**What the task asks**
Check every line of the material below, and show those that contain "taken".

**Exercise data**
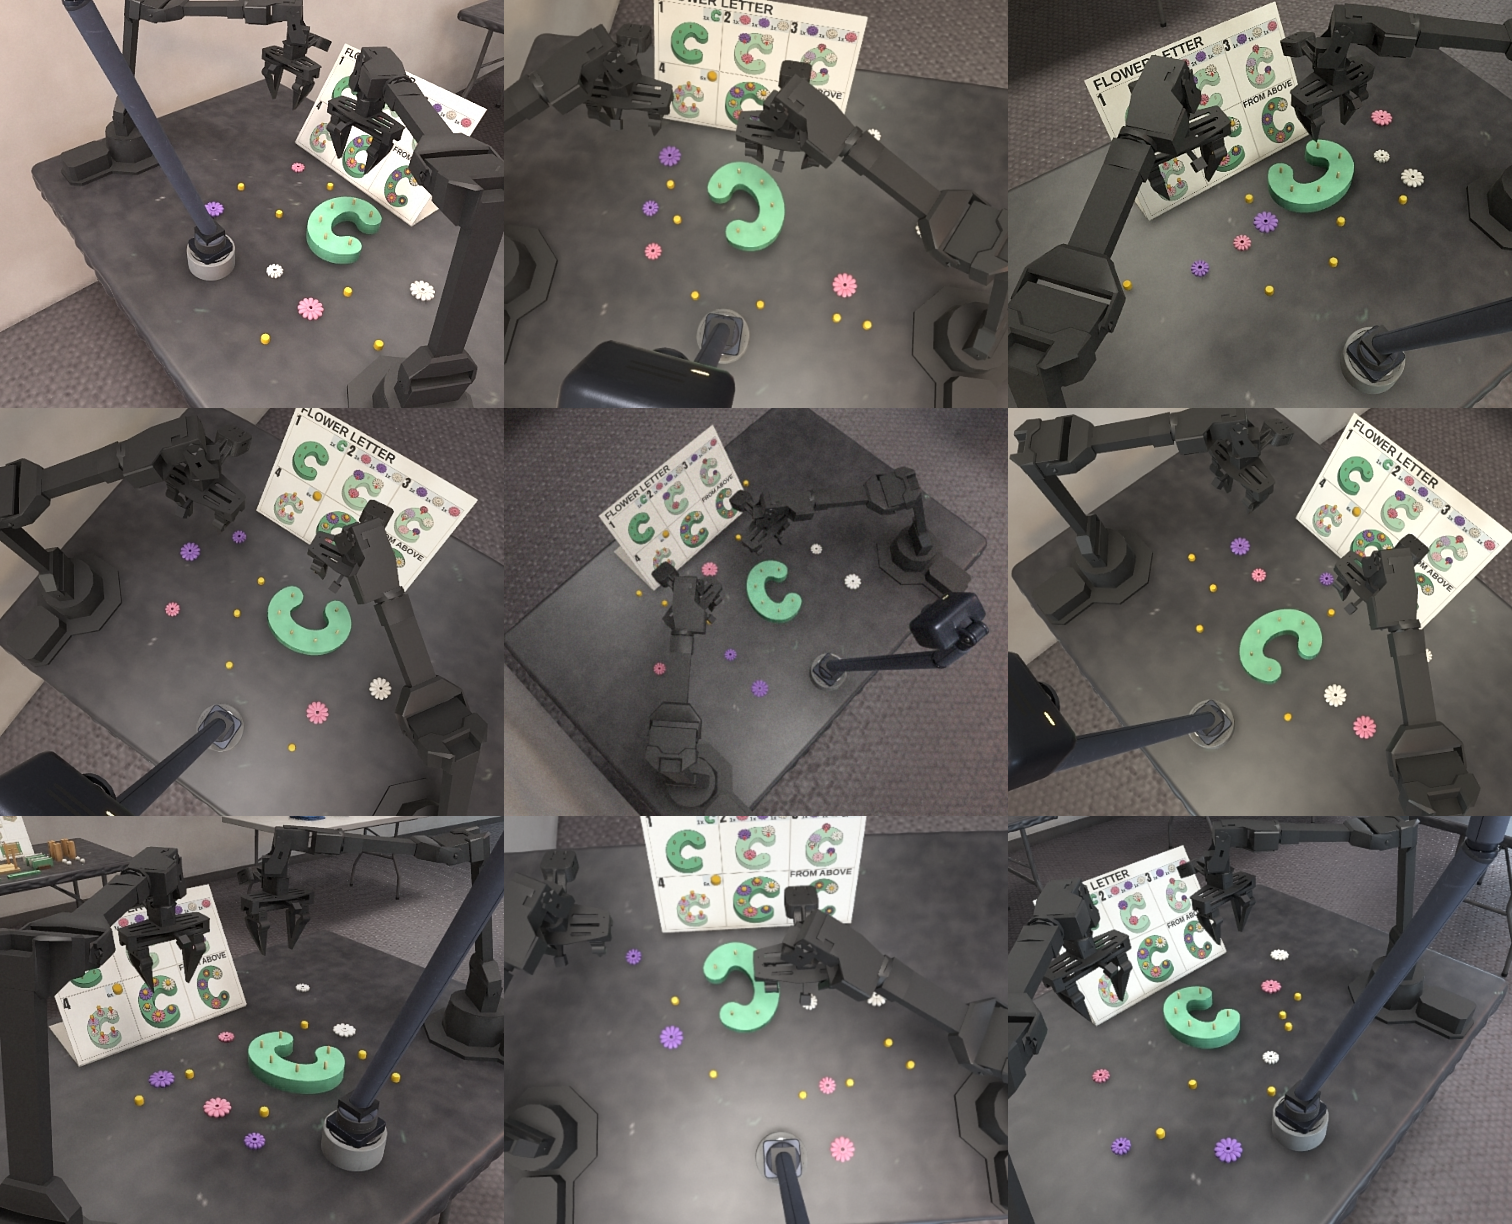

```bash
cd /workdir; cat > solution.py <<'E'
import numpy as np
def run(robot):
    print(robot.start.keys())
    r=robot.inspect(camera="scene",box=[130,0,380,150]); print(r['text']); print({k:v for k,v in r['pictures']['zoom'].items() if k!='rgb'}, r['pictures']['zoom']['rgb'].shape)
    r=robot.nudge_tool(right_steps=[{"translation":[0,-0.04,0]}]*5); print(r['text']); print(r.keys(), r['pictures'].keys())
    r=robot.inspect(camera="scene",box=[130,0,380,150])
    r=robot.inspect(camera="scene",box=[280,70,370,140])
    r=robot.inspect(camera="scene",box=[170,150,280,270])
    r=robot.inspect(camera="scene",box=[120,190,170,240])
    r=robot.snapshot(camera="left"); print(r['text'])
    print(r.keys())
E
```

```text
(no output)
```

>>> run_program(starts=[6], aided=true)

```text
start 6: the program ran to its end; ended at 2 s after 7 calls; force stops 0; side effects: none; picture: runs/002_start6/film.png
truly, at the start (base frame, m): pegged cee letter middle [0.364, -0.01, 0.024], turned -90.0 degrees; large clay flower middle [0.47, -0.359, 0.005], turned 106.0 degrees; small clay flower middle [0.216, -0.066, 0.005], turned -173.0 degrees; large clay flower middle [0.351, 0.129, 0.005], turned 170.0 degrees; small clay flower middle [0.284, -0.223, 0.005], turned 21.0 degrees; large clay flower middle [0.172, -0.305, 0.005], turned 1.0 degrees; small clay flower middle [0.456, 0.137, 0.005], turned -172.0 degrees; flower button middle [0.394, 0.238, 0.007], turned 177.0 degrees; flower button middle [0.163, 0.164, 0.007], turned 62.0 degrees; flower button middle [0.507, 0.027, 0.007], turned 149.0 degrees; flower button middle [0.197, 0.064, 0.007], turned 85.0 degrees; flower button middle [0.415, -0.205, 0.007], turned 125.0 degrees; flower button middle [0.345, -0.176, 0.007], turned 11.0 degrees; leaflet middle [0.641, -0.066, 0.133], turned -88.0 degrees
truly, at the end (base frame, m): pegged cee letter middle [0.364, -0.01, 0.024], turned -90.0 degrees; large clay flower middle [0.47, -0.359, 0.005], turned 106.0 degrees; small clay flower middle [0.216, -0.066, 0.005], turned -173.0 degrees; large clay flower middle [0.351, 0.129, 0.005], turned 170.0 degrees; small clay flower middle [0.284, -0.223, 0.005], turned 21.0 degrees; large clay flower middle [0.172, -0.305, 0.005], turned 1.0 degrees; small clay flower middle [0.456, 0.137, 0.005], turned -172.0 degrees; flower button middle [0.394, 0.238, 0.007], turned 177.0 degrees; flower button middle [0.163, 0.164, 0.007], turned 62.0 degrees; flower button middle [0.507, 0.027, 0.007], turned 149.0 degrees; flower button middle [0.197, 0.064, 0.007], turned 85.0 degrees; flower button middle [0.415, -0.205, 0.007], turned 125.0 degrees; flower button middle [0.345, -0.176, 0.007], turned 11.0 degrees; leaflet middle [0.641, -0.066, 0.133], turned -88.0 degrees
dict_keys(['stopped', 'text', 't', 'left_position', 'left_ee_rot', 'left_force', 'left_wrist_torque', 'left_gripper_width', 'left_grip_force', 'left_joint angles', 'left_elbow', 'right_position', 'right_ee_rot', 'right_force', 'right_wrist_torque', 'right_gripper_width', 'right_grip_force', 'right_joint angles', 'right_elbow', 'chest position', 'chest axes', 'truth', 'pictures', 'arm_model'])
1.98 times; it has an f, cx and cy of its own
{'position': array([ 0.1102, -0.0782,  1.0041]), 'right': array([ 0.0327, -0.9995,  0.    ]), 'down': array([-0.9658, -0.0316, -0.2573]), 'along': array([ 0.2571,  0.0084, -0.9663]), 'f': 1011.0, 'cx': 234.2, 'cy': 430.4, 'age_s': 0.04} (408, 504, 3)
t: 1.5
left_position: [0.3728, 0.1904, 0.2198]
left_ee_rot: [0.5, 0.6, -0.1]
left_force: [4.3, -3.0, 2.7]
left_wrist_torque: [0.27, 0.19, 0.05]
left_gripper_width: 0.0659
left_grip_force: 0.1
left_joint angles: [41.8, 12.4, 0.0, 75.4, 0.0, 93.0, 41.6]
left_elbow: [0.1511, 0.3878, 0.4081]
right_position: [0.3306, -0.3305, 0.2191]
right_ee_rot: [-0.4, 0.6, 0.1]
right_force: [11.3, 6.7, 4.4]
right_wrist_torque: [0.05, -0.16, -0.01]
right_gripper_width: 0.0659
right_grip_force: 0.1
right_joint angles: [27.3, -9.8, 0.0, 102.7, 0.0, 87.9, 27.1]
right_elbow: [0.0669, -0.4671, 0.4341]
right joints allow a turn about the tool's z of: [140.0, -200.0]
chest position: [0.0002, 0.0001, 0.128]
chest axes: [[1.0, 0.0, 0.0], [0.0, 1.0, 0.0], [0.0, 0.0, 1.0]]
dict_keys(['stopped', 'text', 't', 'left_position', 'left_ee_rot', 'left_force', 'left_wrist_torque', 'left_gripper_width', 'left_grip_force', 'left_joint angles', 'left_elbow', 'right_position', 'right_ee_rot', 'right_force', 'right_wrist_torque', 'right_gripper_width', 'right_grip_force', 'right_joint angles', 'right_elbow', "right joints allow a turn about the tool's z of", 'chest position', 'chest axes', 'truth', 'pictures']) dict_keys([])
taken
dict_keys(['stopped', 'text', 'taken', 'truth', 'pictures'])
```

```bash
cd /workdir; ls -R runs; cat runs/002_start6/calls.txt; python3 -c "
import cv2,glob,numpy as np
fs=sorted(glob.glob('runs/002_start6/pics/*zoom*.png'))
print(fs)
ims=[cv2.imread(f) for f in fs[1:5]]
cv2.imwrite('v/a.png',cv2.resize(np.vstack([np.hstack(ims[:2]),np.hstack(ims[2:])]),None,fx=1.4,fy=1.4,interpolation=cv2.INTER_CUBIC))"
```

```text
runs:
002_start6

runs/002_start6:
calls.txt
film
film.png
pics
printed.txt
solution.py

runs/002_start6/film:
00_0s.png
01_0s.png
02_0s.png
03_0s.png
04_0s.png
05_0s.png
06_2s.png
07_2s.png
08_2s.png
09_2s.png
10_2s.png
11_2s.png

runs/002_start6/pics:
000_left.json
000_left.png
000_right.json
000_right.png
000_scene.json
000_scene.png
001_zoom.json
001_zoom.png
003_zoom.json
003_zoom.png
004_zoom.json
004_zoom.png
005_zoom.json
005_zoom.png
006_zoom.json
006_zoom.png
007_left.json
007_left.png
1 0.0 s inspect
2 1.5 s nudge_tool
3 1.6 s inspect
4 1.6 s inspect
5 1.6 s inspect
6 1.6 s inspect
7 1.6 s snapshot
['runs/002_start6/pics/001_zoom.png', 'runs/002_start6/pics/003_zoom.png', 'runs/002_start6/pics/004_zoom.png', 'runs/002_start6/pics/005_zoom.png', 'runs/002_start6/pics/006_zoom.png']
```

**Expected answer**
taken
dict_keys(['stopped', 'text', 'taken', 'truth', 'pictures'])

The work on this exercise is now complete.